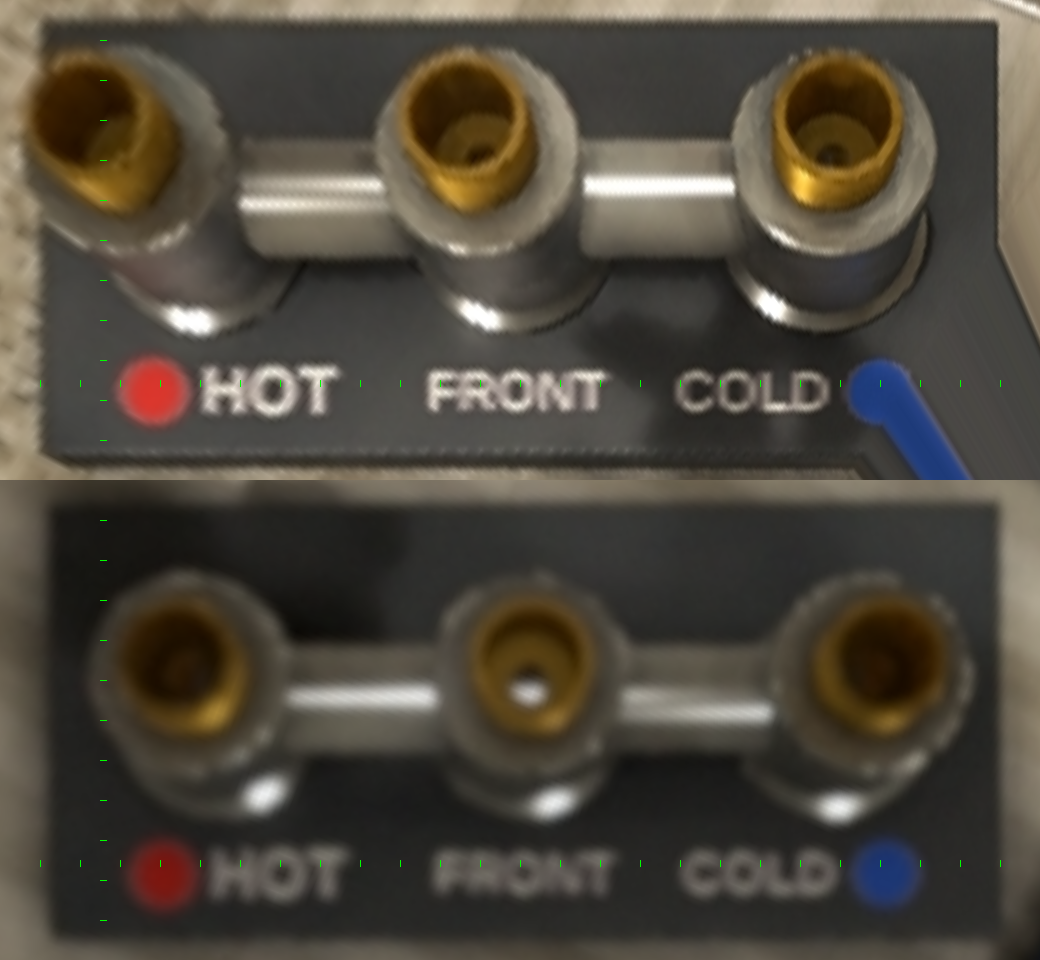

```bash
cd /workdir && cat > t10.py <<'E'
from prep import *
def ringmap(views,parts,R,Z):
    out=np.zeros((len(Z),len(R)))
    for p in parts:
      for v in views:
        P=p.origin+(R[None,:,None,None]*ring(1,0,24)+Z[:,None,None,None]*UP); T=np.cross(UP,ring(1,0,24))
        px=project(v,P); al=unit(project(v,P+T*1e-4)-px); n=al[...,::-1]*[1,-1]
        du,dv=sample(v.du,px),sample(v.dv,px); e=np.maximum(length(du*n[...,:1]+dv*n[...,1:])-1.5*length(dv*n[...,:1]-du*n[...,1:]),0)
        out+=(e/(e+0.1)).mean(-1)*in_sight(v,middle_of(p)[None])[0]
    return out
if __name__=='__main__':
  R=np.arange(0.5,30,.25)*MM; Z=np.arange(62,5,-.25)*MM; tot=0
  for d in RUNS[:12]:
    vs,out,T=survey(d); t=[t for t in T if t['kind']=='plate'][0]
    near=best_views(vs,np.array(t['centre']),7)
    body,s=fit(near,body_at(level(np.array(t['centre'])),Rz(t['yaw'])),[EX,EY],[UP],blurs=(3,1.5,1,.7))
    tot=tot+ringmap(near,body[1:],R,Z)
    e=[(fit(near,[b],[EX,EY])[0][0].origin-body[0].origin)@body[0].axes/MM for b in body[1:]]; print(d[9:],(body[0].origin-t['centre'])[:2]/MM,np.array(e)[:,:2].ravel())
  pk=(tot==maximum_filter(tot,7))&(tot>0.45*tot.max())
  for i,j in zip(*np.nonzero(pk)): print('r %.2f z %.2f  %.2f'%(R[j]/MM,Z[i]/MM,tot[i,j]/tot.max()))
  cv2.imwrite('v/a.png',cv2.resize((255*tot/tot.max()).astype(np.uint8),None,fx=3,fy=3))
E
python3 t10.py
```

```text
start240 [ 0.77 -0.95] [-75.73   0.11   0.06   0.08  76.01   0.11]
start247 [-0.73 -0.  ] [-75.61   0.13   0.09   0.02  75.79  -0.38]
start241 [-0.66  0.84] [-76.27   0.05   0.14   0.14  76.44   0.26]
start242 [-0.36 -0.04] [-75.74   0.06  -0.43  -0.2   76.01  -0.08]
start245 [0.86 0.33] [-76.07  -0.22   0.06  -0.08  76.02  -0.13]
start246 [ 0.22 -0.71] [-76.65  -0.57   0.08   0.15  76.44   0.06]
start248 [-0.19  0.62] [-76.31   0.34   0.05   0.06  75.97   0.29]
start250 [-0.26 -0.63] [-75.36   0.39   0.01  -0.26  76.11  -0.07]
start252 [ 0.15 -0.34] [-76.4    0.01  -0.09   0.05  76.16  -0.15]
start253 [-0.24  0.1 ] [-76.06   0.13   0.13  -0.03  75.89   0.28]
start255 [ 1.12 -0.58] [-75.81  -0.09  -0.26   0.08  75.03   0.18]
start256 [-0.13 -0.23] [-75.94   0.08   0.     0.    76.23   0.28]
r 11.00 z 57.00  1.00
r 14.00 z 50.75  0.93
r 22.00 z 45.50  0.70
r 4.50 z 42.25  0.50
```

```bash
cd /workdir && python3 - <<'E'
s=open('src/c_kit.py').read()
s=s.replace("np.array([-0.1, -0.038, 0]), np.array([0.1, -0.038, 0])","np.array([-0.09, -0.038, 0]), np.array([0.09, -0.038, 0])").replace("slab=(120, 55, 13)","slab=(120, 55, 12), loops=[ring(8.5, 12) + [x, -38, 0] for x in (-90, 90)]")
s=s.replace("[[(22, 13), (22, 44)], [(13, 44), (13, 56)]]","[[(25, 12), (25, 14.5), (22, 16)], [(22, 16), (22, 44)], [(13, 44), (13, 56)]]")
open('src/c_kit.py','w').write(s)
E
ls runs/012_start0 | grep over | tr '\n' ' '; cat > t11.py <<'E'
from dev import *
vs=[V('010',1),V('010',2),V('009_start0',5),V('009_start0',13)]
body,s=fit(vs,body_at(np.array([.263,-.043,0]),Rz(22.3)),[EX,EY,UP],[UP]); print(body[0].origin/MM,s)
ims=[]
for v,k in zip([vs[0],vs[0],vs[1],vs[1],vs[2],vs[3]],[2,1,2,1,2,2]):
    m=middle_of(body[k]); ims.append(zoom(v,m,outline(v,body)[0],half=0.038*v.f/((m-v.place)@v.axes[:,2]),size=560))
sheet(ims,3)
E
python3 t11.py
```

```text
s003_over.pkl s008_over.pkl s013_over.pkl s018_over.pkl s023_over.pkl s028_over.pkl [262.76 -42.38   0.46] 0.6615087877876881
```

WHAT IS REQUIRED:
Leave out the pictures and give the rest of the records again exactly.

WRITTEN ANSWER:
```bash
cd /workdir && cat > t10.py <<'E'
from prep import *
def ringmap(views,parts,R,Z):
    out=np.zeros((len(Z),len(R)))
    for p in parts:
      for v in views:
        P=p.origin+(R[None,:,None,None]*ring(1,0,24)+Z[:,None,None,None]*UP); T=np.cross(UP,ring(1,0,24))
        px=project(v,P); al=unit(project(v,P+T*1e-4)-px); n=al[...,::-1]*[1,-1]
        du,dv=sample(v.du,px),sample(v.dv,px); e=np.maximum(length(du*n[...,:1]+dv*n[...,1:])-1.5*length(dv*n[...,:1]-du*n[...,1:]),0)
        out+=(e/(e+0.1)).mean(-1)*in_sight(v,middle_of(p)[None])[0]
    return out
if __name__=='__main__':
  R=np.arange(0.5,30,.25)*MM; Z=np.arange(62,5,-.25)*MM; tot=0
  for d in RUNS[:12]:
    vs,out,T=survey(d); t=[t for t in T if t['kind']=='plate'][0]
    near=best_views(vs,np.array(t['centre']),7)
    body,s=fit(near,body_at(level(np.array(t['centre'])),Rz(t['yaw'])),[EX,EY],[UP],blurs=(3,1.5,1,.7))
    tot=tot+ringmap(near,body[1:],R,Z)
    e=[(fit(near,[b],[EX,EY])[0][0].origin-body[0].origin)@body[0].axes/MM for b in body[1:]]; print(d[9:],(body[0].origin-t['centre'])[:2]/MM,np.array(e)[:,:2].ravel())
  pk=(tot==maximum_filter(tot,7))&(tot>0.45*tot.max())
  for i,j in zip(*np.nonzero(pk)): print('r %.2f z %.2f  %.2f'%(R[j]/MM,Z[i]/MM,tot[i,j]/tot.max()))
  cv2.imwrite('v/a.png',cv2.resize((255*tot/tot.max()).astype(np.uint8),None,fx=3,fy=3))
E
python3 t10.py
```

```text
start240 [ 0.77 -0.95] [-75.73   0.11   0.06   0.08  76.01   0.11]
start247 [-0.73 -0.  ] [-75.61   0.13   0.09   0.02  75.79  -0.38]
start241 [-0.66  0.84] [-76.27   0.05   0.14   0.14  76.44   0.26]
start242 [-0.36 -0.04] [-75.74   0.06  -0.43  -0.2   76.01  -0.08]
start245 [0.86 0.33] [-76.07  -0.22   0.06  -0.08  76.02  -0.13]
start246 [ 0.22 -0.71] [-76.65  -0.57   0.08   0.15  76.44   0.06]
start248 [-0.19  0.62] [-76.31   0.34   0.05   0.06  75.97   0.29]
start250 [-0.26 -0.63] [-75.36   0.39   0.01  -0.26  76.11  -0.07]
start252 [ 0.15 -0.34] [-76.4    0.01  -0.09   0.05  76.16  -0.15]
start253 [-0.24  0.1 ] [-76.06   0.13   0.13  -0.03  75.89   0.28]
start255 [ 1.12 -0.58] [-75.81  -0.09  -0.26   0.08  75.03   0.18]
start256 [-0.13 -0.23] [-75.94   0.08   0.     0.    76.23   0.28]
r 11.00 z 57.00  1.00
r 14.00 z 50.75  0.93
r 22.00 z 45.50  0.70
r 4.50 z 42.25  0.50
```

```bash
cd /workdir && python3 - <<'E'
s=open('src/c_kit.py').read()
s=s.replace("np.array([-0.1, -0.038, 0]), np.array([0.1, -0.038, 0])","np.array([-0.09, -0.038, 0]), np.array([0.09, -0.038, 0])").replace("slab=(120, 55, 13)","slab=(120, 55, 12), loops=[ring(8.5, 12) + [x, -38, 0] for x in (-90, 90)]")
s=s.replace("[[(22, 13), (22, 44)], [(13, 44), (13, 56)]]","[[(25, 12), (25, 14.5), (22, 16)], [(22, 16), (22, 44)], [(13, 44), (13, 56)]]")
open('src/c_kit.py','w').write(s)
E
ls runs/012_start0 | grep over | tr '\n' ' '; cat > t11.py <<'E'
from dev import *
vs=[V('010',1),V('010',2),V('009_start0',5),V('009_start0',13)]
body,s=fit(vs,body_at(np.array([.263,-.043,0]),Rz(22.3)),[EX,EY,UP],[UP]); print(body[0].origin/MM,s)
ims=[]
for v,k in zip([vs[0],vs[0],vs[1],vs[1],vs[2],vs[3]],[2,1,2,1,2,2]):
    m=middle_of(body[k]); ims.append(zoom(v,m,outline(v,body)[0],half=0.038*v.f/((m-v.place)@v.axes[:,2]),size=560))
sheet(ims,3)
E
python3 t11.py
```

```text
s003_over.pkl s008_over.pkl s013_over.pkl s018_over.pkl s023_over.pkl s028_over.pkl [262.76 -42.38   0.46] 0.6615087877876881
```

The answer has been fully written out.